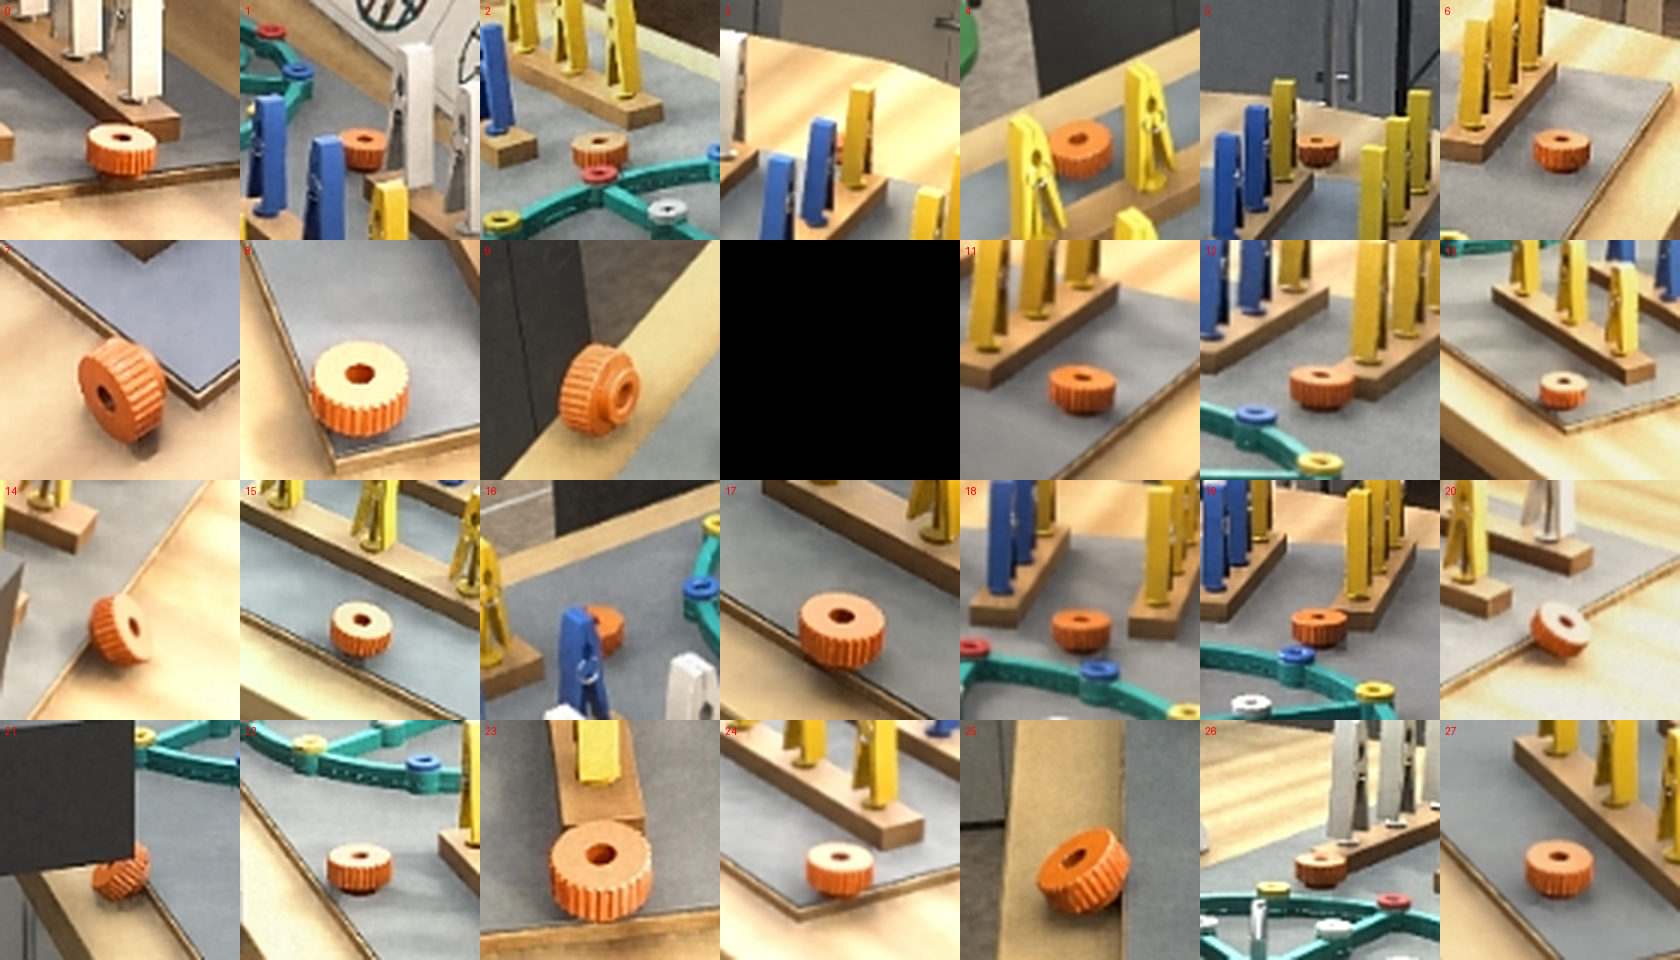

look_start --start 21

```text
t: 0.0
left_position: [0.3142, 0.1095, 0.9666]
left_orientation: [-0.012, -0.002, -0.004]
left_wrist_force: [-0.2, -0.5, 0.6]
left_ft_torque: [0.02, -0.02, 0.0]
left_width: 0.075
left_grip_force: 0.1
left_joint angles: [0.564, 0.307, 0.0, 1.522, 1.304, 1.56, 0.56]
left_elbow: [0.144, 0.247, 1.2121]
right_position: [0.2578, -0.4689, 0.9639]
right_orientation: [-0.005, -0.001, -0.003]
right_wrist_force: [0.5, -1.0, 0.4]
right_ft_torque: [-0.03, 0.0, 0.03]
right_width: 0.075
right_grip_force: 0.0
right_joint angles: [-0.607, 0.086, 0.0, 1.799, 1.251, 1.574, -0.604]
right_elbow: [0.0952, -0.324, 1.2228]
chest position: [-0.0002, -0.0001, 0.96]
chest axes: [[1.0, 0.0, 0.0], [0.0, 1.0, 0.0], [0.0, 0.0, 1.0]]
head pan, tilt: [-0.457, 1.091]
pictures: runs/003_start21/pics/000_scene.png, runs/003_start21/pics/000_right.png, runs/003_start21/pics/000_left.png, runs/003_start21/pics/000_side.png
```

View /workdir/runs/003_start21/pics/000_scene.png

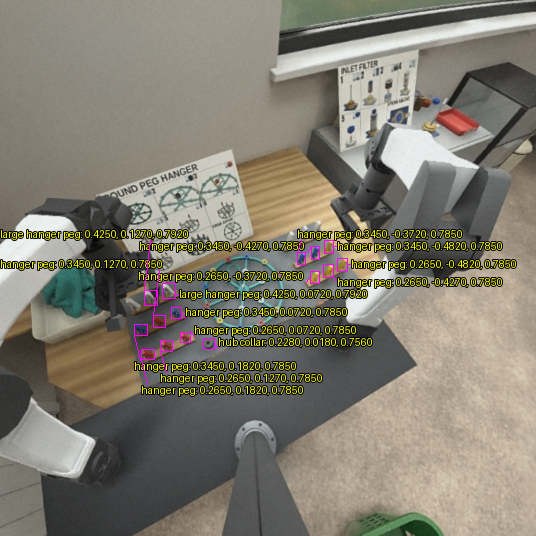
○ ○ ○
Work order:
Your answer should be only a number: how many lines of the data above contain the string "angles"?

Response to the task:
2